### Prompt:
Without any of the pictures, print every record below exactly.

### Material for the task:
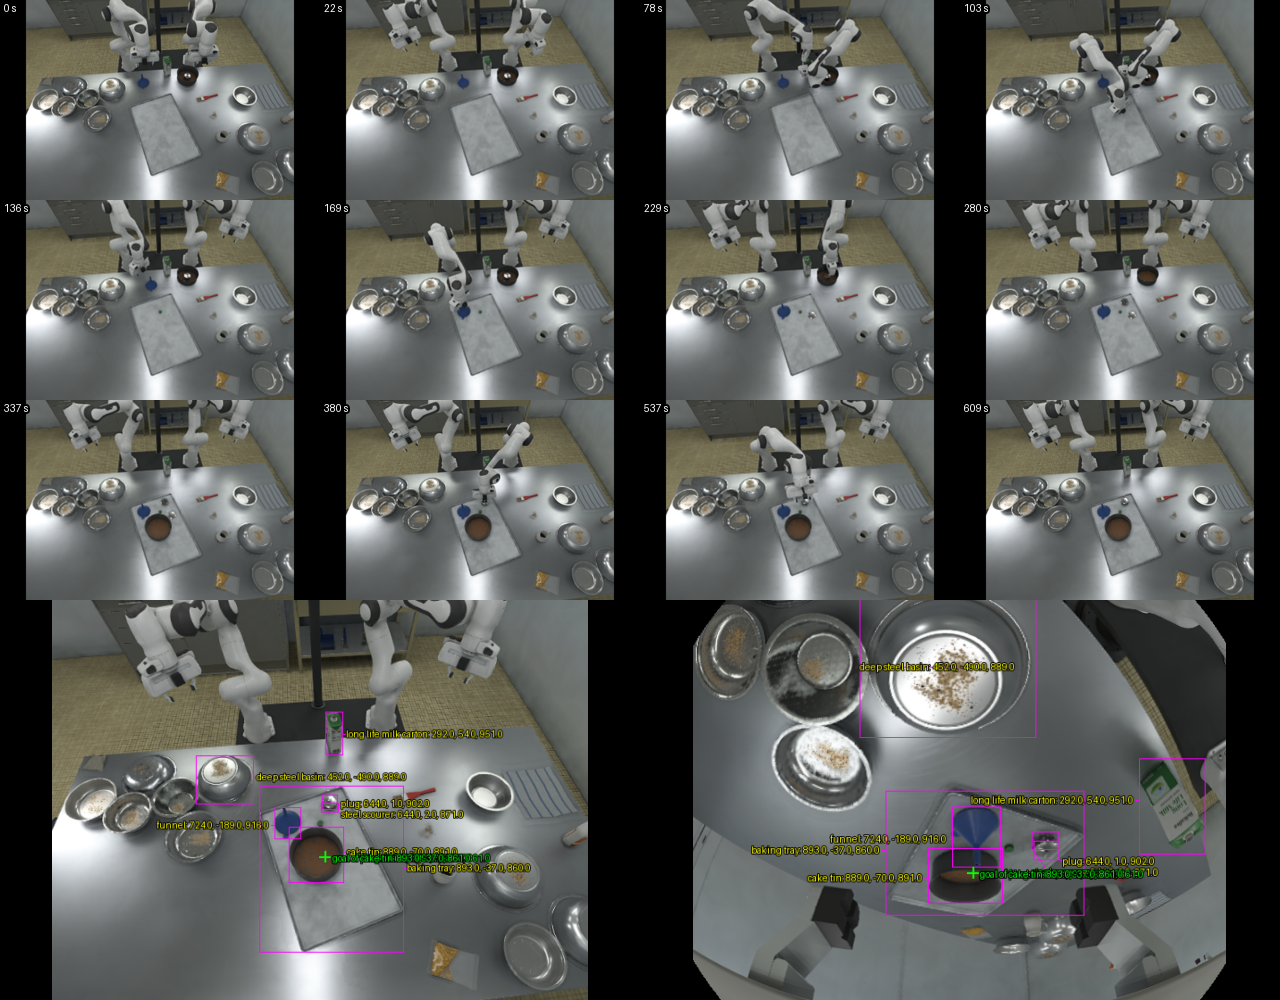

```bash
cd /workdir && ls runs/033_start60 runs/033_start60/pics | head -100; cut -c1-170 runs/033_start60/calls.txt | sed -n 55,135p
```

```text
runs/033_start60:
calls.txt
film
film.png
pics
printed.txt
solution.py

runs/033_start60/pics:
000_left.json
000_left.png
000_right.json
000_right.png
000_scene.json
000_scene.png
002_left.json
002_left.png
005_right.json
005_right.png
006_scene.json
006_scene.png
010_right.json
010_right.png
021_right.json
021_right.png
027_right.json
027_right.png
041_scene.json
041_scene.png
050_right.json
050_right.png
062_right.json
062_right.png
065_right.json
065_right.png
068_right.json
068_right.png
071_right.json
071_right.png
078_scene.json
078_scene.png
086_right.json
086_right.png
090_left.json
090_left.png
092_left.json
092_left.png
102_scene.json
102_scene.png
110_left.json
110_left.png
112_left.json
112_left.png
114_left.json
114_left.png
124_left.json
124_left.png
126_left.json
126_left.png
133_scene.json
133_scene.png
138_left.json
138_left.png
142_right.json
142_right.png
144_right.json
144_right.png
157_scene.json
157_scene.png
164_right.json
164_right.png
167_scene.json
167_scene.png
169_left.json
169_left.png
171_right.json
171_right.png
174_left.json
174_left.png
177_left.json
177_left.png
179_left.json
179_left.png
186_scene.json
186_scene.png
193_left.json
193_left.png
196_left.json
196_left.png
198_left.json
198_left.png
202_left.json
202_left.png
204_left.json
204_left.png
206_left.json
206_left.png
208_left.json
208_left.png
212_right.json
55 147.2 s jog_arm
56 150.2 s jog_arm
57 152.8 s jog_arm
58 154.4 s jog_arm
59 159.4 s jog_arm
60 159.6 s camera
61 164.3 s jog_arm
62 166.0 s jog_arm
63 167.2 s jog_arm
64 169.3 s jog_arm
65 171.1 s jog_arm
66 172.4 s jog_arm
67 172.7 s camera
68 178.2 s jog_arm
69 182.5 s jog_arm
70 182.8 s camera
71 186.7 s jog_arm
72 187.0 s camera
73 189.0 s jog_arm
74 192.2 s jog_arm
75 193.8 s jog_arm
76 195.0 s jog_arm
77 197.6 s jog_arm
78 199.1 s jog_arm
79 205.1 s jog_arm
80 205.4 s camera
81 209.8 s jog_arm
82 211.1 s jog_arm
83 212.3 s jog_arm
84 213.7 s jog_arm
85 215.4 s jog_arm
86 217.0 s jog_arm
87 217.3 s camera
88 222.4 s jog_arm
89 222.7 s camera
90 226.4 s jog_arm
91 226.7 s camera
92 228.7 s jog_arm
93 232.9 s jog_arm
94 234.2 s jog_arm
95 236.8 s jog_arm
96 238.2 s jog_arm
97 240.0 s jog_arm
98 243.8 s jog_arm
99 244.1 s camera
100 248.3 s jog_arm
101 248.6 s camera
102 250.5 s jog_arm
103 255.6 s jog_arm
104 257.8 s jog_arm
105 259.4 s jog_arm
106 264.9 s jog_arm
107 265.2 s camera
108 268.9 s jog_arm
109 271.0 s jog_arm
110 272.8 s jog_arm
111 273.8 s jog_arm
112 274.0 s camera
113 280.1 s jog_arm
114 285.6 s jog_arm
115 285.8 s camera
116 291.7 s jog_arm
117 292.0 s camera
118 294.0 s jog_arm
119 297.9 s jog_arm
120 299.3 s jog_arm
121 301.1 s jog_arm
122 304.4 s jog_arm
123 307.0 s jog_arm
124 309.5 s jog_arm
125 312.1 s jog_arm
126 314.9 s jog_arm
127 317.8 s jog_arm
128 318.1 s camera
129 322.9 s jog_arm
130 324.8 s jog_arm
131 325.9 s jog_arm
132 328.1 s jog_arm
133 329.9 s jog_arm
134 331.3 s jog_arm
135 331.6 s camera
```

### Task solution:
```bash
cd /workdir && ls runs/033_start60 runs/033_start60/pics | head -100; cut -c1-170 runs/033_start60/calls.txt | sed -n 55,135p
```

```text
runs/033_start60:
calls.txt
film
film.png
pics
printed.txt
solution.py

runs/033_start60/pics:
000_left.json
000_left.png
000_right.json
000_right.png
000_scene.json
000_scene.png
002_left.json
002_left.png
005_right.json
005_right.png
006_scene.json
006_scene.png
010_right.json
010_right.png
021_right.json
021_right.png
027_right.json
027_right.png
041_scene.json
041_scene.png
050_right.json
050_right.png
062_right.json
062_right.png
065_right.json
065_right.png
068_right.json
068_right.png
071_right.json
071_right.png
078_scene.json
078_scene.png
086_right.json
086_right.png
090_left.json
090_left.png
092_left.json
092_left.png
102_scene.json
102_scene.png
110_left.json
110_left.png
112_left.json
112_left.png
114_left.json
114_left.png
124_left.json
124_left.png
126_left.json
126_left.png
133_scene.json
133_scene.png
138_left.json
138_left.png
142_right.json
142_right.png
144_right.json
144_right.png
157_scene.json
157_scene.png
164_right.json
164_right.png
167_scene.json
167_scene.png
169_left.json
169_left.png
171_right.json
171_right.png
174_left.json
174_left.png
177_left.json
177_left.png
179_left.json
179_left.png
186_scene.json
186_scene.png
193_left.json
193_left.png
196_left.json
196_left.png
198_left.json
198_left.png
202_left.json
202_left.png
204_left.json
204_left.png
206_left.json
206_left.png
208_left.json
208_left.png
212_right.json
55 147.2 s jog_arm
56 150.2 s jog_arm
57 152.8 s jog_arm
58 154.4 s jog_arm
59 159.4 s jog_arm
60 159.6 s camera
61 164.3 s jog_arm
62 166.0 s jog_arm
63 167.2 s jog_arm
64 169.3 s jog_arm
65 171.1 s jog_arm
66 172.4 s jog_arm
67 172.7 s camera
68 178.2 s jog_arm
69 182.5 s jog_arm
70 182.8 s camera
71 186.7 s jog_arm
72 187.0 s camera
73 189.0 s jog_arm
74 192.2 s jog_arm
75 193.8 s jog_arm
76 195.0 s jog_arm
77 197.6 s jog_arm
78 199.1 s jog_arm
79 205.1 s jog_arm
80 205.4 s camera
81 209.8 s jog_arm
82 211.1 s jog_arm
83 212.3 s jog_arm
84 213.7 s jog_arm
85 215.4 s jog_arm
86 217.0 s jog_arm
87 217.3 s camera
88 222.4 s jog_arm
89 222.7 s camera
90 226.4 s jog_arm
91 226.7 s camera
92 228.7 s jog_arm
93 232.9 s jog_arm
94 234.2 s jog_arm
95 236.8 s jog_arm
96 238.2 s jog_arm
97 240.0 s jog_arm
98 243.8 s jog_arm
99 244.1 s camera
100 248.3 s jog_arm
101 248.6 s camera
102 250.5 s jog_arm
103 255.6 s jog_arm
104 257.8 s jog_arm
105 259.4 s jog_arm
106 264.9 s jog_arm
107 265.2 s camera
108 268.9 s jog_arm
109 271.0 s jog_arm
110 272.8 s jog_arm
111 273.8 s jog_arm
112 274.0 s camera
113 280.1 s jog_arm
114 285.6 s jog_arm
115 285.8 s camera
116 291.7 s jog_arm
117 292.0 s camera
118 294.0 s jog_arm
119 297.9 s jog_arm
120 299.3 s jog_arm
121 301.1 s jog_arm
122 304.4 s jog_arm
123 307.0 s jog_arm
124 309.5 s jog_arm
125 312.1 s jog_arm
126 314.9 s jog_arm
127 317.8 s jog_arm
128 318.1 s camera
129 322.9 s jog_arm
130 324.8 s jog_arm
131 325.9 s jog_arm
132 328.1 s jog_arm
133 329.9 s jog_arm
134 331.3 s jog_arm
135 331.6 s camera
```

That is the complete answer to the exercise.